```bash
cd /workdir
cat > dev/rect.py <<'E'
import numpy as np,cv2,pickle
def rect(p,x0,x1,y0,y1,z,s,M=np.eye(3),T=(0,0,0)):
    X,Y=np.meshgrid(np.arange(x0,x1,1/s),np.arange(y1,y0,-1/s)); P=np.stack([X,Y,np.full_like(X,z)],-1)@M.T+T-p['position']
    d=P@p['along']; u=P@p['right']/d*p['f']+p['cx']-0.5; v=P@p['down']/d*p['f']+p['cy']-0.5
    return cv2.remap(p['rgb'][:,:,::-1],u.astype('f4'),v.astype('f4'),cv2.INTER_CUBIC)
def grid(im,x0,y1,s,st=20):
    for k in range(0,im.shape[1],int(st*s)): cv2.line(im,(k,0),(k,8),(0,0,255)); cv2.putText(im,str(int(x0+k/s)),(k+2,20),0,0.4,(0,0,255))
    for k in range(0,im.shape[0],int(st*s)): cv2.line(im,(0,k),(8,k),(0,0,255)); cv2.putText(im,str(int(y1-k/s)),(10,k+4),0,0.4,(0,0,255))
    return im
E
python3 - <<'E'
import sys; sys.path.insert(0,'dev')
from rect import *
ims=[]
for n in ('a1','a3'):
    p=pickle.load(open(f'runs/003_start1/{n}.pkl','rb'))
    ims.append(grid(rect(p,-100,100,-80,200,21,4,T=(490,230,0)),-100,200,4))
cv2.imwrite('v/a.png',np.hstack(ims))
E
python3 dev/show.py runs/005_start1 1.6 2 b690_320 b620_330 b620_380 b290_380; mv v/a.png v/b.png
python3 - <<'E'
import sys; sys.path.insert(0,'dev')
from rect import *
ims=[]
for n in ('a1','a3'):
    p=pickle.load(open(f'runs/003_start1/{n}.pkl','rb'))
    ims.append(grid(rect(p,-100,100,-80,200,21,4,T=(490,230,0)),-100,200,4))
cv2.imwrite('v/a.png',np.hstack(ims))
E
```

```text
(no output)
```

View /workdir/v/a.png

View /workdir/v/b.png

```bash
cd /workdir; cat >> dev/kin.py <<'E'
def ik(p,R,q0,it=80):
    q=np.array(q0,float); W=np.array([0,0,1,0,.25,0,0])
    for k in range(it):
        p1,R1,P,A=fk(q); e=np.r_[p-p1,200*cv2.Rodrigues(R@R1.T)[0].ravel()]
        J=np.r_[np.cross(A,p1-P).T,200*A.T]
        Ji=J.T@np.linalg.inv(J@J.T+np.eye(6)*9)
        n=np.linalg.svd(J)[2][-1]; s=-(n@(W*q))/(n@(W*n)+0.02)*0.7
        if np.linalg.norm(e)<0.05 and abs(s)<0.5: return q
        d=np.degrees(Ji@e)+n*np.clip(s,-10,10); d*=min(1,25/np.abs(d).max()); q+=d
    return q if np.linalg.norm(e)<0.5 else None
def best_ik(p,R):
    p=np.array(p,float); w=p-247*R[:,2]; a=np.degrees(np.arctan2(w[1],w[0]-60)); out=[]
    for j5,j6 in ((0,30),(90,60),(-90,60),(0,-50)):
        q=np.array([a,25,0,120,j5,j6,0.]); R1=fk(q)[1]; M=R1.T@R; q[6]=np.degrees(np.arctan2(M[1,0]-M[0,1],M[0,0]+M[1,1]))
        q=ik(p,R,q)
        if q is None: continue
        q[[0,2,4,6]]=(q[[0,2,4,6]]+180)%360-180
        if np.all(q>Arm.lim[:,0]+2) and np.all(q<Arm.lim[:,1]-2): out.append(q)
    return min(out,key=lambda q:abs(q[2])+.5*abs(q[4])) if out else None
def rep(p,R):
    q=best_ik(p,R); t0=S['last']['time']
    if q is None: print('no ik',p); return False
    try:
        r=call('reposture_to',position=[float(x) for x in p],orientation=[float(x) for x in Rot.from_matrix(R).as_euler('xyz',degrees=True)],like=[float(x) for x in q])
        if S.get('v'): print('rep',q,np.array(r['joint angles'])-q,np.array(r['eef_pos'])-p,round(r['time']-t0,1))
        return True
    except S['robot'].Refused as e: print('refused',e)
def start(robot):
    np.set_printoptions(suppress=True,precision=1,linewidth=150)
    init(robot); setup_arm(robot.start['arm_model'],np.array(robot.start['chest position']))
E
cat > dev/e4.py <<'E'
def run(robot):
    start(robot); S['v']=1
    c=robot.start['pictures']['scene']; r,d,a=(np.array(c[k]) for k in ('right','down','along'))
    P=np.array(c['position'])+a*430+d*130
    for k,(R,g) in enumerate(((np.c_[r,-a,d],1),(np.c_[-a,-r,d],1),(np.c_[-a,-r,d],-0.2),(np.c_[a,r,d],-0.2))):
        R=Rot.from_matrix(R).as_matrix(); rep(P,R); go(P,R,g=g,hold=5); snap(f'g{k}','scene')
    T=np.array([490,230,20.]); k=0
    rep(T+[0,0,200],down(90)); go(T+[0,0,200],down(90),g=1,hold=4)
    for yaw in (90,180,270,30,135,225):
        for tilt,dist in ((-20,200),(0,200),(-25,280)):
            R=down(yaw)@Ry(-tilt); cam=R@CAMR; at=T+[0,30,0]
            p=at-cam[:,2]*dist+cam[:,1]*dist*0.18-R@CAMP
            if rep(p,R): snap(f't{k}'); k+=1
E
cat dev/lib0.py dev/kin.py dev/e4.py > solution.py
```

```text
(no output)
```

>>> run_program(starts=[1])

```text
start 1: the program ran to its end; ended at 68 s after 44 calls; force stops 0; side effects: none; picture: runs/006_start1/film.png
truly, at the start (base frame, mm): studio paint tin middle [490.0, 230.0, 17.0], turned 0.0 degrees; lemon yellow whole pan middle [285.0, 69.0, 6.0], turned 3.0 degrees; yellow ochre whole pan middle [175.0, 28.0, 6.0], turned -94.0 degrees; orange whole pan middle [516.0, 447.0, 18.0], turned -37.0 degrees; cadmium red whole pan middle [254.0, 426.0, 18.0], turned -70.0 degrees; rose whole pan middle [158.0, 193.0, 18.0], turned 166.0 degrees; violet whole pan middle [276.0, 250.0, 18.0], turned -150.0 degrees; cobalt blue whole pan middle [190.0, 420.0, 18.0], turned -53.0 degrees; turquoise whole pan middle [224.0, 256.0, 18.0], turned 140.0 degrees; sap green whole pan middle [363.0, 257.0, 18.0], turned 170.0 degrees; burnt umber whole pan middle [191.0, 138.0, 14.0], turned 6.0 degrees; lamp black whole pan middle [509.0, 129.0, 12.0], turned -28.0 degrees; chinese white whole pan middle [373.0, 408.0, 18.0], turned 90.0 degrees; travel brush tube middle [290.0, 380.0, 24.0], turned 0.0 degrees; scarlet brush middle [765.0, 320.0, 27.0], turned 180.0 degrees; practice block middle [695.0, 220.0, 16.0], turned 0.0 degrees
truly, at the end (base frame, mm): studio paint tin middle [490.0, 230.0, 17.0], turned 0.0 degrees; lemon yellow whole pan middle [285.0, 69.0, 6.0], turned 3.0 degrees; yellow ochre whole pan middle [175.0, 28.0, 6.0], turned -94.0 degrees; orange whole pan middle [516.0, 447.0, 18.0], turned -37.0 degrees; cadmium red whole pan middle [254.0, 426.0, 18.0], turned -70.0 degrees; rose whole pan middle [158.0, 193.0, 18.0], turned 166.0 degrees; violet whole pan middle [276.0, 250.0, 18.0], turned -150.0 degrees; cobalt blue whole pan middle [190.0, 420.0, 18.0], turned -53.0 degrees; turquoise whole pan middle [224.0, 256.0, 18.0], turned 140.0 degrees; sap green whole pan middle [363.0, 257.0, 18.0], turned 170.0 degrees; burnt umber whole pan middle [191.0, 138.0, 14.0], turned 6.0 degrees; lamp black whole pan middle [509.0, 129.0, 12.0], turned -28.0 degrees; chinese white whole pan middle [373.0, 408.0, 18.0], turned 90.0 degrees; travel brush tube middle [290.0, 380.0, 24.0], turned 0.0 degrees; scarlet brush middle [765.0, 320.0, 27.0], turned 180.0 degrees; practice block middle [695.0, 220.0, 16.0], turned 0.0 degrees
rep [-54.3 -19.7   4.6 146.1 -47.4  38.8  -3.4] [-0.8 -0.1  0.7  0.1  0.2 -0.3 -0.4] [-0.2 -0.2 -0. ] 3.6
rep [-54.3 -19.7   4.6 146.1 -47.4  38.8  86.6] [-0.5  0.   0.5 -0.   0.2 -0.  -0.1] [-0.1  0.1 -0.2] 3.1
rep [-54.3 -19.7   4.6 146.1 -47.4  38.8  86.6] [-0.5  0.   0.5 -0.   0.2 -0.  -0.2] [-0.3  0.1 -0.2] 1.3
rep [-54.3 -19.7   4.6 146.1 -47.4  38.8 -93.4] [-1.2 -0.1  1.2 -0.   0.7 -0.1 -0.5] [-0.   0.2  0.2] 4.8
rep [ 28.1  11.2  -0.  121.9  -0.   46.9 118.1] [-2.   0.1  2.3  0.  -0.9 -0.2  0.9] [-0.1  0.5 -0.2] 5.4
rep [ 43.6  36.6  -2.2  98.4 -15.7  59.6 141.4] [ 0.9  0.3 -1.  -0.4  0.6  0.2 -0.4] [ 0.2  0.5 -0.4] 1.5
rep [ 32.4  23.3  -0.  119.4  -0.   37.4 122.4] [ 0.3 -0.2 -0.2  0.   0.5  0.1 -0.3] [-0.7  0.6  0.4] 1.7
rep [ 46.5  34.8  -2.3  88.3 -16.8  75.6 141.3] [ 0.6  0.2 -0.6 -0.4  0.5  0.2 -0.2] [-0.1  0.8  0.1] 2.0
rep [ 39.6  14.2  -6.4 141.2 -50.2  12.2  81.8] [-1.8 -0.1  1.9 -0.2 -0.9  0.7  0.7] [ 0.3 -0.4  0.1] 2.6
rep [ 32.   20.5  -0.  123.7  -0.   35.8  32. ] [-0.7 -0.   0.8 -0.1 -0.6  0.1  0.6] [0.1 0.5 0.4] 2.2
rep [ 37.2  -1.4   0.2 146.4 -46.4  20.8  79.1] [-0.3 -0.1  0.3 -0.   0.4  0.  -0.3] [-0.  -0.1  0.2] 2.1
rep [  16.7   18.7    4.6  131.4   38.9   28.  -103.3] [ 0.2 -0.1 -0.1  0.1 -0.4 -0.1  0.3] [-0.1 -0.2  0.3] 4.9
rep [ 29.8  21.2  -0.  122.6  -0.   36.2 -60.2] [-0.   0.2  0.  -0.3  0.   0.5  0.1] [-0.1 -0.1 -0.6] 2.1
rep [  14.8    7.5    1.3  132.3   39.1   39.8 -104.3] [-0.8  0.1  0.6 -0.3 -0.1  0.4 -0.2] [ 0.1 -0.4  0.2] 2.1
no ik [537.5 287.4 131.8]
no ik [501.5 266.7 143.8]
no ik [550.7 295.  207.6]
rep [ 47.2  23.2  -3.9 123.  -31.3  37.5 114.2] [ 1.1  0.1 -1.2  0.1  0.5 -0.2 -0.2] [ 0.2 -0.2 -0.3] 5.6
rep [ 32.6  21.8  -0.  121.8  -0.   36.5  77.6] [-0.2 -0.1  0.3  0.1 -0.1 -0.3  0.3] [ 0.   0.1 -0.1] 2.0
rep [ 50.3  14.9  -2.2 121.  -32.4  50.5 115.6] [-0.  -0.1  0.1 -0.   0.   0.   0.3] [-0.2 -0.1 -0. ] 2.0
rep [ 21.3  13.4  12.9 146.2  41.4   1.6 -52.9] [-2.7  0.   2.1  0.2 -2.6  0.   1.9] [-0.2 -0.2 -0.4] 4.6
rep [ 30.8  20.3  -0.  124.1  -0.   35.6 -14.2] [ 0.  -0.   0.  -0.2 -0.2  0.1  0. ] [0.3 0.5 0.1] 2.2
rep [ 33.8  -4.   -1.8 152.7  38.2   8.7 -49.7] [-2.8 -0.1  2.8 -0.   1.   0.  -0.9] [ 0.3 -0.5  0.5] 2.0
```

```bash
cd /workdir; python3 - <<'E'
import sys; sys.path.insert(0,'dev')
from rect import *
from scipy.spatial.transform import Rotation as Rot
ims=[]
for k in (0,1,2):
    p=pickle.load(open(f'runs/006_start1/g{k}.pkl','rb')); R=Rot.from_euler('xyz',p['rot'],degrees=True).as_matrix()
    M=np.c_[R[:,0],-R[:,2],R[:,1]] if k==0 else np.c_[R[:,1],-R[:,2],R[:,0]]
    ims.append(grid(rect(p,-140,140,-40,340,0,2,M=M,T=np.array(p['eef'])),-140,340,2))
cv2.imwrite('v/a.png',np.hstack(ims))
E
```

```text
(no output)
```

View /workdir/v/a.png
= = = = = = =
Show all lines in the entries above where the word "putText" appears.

    for k in range(0,im.shape[1],int(st*s)): cv2.line(im,(k,0),(k,8),(0,0,255)); cv2.putText(im,str(int(x0+k/s)),(k+2,20),0,0.4,(0,0,255))
    for k in range(0,im.shape[0],int(st*s)): cv2.line(im,(0,k),(8,k),(0,0,255)); cv2.putText(im,str(int(y1-k/s)),(10,k+4),0,0.4,(0,0,255))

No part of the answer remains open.